Much of the media’s attention has been focussed on local towns and communities, as well as the region’s importance for tourism, but this is a globally-important area for wildlife too. In 2011, the Forests of East Australia region were identified as the 35th biodiversity hotspot by a team of researchers working with Conservation International. The area was determined to be a hotspot because it has more than 2,100 endemic vascular plant species. A huge array of wildlife depends on them.
Can the forests – and the widlife – recover? It’s far too early too say of course, but even before the fires 77% of the original habitat of the Forests of East Australia region had been destroyed.

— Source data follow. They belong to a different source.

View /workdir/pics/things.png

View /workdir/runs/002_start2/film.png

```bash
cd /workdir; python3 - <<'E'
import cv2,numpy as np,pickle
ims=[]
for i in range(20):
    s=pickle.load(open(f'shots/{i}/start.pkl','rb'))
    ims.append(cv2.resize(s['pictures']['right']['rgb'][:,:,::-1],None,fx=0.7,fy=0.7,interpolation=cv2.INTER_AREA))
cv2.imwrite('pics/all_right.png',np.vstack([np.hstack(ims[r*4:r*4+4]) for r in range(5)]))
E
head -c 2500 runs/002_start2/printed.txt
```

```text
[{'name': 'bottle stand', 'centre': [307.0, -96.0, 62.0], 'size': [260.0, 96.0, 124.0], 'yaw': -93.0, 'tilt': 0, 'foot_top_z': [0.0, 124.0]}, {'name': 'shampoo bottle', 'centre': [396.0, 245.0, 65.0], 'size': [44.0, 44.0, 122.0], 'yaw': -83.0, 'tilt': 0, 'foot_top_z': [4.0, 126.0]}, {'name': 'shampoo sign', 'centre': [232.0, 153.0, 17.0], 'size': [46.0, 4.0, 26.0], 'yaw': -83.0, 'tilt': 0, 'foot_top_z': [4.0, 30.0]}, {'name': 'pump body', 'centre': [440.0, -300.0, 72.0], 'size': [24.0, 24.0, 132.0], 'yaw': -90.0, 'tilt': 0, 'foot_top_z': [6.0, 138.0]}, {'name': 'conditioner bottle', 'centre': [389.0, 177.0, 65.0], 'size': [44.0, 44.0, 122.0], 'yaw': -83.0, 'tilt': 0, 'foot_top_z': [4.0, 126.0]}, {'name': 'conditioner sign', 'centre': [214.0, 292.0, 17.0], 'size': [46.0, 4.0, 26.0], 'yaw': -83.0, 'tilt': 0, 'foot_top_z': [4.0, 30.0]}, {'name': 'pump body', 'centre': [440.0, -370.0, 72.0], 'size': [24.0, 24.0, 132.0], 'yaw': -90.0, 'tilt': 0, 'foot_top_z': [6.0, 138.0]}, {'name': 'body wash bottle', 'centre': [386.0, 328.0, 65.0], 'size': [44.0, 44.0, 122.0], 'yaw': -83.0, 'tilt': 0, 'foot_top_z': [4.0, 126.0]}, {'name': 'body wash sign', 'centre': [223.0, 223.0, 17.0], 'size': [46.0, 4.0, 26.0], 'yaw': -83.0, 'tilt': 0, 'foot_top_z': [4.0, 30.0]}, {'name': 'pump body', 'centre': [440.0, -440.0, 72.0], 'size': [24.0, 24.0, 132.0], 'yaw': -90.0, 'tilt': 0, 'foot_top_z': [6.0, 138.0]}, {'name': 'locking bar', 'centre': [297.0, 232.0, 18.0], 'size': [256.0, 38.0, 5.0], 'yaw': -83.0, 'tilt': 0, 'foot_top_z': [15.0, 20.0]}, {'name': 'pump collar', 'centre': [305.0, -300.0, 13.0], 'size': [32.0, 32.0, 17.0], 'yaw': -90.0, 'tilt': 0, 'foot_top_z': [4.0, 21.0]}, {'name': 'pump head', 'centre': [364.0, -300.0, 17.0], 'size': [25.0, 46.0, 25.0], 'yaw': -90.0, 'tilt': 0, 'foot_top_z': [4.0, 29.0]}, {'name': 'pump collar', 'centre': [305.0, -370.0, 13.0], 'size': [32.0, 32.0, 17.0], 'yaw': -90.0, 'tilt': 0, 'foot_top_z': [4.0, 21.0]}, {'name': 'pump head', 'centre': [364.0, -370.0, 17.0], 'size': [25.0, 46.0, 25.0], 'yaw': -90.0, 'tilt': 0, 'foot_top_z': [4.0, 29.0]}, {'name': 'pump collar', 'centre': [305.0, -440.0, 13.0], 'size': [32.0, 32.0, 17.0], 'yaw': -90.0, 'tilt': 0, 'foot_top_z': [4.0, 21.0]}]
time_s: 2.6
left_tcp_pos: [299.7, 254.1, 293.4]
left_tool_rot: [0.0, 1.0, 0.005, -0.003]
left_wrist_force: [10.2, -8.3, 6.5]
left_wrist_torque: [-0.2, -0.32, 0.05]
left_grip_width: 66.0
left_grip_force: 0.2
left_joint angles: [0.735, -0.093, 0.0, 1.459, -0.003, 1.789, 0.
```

Huge swathes of what remained – pockets of original habitat native wildlife depend on – have now been lost too.
Forests and wildlife are inter-dependent. Forests need wildlife to rebuild themselves as much as wildlife needs forests.
Given the scale of these fires it’s possible that the very system, the interconnected web of life of everything from fungi and small plants to invertebrates and larger animals and birds that spreads forest seeds, pollinates their flowers, irrigates and feeds the trees, has been ripped apart. And as has been widely reported in recent years, experts think that climate change and changes in rainfall patterns will make mass destruction events like this more frequent in the future.
The scale of the destruction of wildlife and irreplaceable habitats by the bushfires raging in eastern Australia is literally almost impossible to grasp, but it will have a huge and lasting impact. And of course the fires are not even close to being out yet. A slew of species dependent on the region’s remaining wild areas may never recover.
As Prof John Woinarski, of Charles Darwin University, says, “These fires are homogenising the landscape. They benefit no species…They have set back conservation in Australia for a very long period.”